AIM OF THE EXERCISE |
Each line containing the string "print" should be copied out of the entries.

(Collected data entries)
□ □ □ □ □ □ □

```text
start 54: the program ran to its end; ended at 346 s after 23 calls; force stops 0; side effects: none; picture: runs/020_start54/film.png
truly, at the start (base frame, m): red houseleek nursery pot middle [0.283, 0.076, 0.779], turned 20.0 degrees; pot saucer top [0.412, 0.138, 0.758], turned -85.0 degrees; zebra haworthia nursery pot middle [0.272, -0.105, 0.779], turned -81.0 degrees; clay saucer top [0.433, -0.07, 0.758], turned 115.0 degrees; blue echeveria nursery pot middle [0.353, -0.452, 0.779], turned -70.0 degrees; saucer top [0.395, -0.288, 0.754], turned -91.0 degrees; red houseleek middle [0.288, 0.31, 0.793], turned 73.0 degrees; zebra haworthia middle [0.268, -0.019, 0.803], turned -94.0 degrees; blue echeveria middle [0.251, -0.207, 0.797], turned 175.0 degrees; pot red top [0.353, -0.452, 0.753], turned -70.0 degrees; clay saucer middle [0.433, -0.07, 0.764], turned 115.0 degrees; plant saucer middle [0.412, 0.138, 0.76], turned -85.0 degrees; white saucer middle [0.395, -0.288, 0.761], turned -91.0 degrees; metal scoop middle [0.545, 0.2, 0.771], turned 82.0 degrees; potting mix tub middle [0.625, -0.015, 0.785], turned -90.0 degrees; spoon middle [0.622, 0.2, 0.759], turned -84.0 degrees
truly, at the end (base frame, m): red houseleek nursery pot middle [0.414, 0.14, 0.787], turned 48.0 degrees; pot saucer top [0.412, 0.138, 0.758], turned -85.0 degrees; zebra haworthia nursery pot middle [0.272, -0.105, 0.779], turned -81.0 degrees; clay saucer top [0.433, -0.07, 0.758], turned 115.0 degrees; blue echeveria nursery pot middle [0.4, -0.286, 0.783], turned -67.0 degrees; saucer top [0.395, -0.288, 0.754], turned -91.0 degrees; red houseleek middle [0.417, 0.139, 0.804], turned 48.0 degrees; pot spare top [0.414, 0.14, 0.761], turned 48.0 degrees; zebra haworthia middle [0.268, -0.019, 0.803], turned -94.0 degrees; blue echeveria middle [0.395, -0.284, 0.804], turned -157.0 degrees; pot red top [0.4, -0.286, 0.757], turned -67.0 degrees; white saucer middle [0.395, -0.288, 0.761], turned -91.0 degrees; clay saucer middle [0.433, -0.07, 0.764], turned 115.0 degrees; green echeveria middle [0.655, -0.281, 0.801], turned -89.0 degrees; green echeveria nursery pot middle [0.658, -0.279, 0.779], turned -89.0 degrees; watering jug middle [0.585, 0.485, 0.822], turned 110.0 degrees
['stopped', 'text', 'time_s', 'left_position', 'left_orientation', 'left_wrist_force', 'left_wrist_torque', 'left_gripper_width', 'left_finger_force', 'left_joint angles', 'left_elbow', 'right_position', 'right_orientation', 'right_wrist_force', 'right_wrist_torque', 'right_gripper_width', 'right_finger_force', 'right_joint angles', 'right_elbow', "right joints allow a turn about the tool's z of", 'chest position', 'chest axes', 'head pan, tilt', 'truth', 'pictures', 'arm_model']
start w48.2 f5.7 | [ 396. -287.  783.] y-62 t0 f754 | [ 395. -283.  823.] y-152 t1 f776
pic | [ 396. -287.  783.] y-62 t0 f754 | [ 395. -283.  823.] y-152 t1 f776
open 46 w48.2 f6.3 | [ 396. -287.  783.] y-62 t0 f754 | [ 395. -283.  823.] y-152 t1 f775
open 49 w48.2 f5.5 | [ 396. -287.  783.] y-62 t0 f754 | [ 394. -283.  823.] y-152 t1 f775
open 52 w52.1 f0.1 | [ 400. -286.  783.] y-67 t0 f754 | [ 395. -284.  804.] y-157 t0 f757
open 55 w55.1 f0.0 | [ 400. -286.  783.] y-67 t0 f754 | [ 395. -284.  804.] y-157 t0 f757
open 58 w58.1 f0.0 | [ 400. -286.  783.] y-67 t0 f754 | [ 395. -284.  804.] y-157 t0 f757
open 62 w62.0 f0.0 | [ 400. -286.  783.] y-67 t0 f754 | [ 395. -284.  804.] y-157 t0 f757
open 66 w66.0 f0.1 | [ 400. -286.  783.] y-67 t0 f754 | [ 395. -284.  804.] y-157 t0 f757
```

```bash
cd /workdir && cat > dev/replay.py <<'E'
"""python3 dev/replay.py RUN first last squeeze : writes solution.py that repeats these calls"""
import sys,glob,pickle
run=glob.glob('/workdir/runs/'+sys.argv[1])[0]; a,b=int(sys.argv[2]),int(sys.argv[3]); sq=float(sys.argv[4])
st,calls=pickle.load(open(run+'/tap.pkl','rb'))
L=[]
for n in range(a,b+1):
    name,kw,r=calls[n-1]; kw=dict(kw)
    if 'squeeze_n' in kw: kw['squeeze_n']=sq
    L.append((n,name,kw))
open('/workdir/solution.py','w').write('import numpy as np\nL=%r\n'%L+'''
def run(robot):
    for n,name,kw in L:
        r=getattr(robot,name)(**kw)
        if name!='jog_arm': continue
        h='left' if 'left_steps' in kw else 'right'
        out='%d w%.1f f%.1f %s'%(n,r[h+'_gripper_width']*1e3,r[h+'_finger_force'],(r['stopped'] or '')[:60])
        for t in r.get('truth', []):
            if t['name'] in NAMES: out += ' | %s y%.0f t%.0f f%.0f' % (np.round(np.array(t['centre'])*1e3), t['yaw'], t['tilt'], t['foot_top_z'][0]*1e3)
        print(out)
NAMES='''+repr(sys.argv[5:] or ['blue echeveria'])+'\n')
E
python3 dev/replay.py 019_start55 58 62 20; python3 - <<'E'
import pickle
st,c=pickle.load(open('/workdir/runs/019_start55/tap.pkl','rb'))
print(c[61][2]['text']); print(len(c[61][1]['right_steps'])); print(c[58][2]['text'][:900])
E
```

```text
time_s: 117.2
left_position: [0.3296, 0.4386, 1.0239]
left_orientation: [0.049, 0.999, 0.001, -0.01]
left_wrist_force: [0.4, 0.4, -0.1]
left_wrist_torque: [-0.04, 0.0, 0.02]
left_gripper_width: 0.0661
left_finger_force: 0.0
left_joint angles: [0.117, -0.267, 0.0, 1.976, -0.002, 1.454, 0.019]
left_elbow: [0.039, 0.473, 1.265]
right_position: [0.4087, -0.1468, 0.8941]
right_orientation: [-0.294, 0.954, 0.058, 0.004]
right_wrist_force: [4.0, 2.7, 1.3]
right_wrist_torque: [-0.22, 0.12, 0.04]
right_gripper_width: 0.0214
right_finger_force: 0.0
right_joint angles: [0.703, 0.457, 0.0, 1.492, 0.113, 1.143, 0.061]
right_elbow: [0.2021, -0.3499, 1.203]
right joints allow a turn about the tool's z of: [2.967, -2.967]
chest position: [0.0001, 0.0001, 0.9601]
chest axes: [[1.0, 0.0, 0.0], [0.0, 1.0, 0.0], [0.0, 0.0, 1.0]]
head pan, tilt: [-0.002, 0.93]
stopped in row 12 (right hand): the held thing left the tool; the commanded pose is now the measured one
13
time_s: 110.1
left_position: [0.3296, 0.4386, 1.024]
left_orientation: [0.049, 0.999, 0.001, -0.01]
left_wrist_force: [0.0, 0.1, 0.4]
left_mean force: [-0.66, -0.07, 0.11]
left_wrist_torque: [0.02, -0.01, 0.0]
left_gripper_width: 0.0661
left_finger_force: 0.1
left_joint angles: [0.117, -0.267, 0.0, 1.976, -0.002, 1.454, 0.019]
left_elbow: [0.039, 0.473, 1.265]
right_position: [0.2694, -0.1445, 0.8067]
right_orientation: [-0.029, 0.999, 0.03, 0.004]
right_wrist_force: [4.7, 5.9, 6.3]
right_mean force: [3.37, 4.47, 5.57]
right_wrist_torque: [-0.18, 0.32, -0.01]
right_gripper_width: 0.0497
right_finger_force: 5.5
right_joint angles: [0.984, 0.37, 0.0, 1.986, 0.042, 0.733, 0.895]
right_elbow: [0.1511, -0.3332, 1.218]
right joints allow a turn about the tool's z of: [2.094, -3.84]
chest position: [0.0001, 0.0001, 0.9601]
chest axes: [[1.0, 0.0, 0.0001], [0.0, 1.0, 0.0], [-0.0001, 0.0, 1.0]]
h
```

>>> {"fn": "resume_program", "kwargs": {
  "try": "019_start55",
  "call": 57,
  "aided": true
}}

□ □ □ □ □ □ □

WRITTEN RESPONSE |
        print(out)
print(c[61][2]['text']); print(len(c[61][1]['right_steps'])); print(c[58][2]['text'][:900])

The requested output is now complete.